Despite arriving in the city around 2003, Turner didn’t really enter the local hip-hop scene until 2009, when he started going to underground clubs where he would hang out and free-style with the emcees after their shows were over. This led him to collaborate extensively with Chinese producers and artists such as Liang Weijia – aka Saber –  on the 2018 track “Wolves,” and Lil Andy on 2014’s “How We Ride.” Perhaps more surprising though is the fact that at this point, Turner’s Chinese was so good he was even lending Mandarin lyrics to the songs he was creating with Chinese rappers.
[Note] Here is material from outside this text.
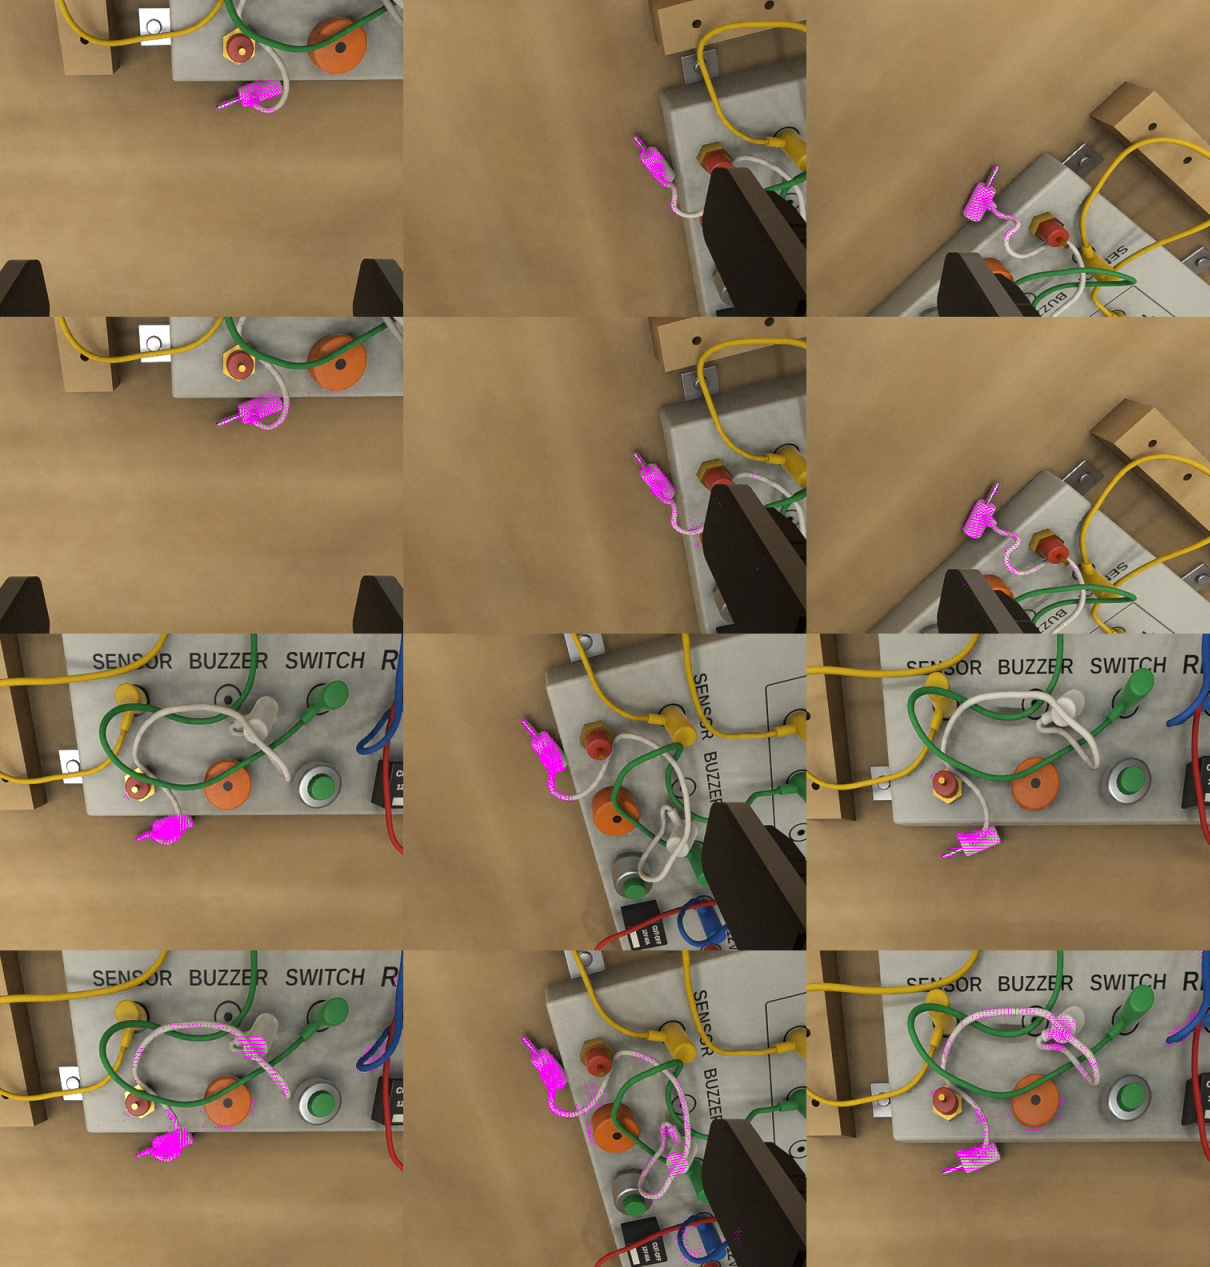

Speaking to online magazine, IAMHIPHOP! in 2016, Turner explained, “I can spit written bars in Chinese, but I can’t really freestyle… I’m always concerned though that the songs I’ve written in Chinese are good for a non-native speaker, but that they will seem corny to a Chinese person because I can’t express myself poetically in the same way they can.” Nevertheless, given that so many non-English speaking artists are pressured into kowtowing to Western audiences if they ever want to make it on a global scale, there’s certainly something admirable – not to mention impressive – about Turner flipping that script and singing in the language of his adopted home.



As a self-described “socially conscious” lyricist, Turner would wax poetic on themes of social justice, poverty, violence, and inequity, with beats that borrow from gospel and Americana as much as they do 90s hip-hop.

To see what some of the members of China’s rap community had to say about Turner’s passing, click here.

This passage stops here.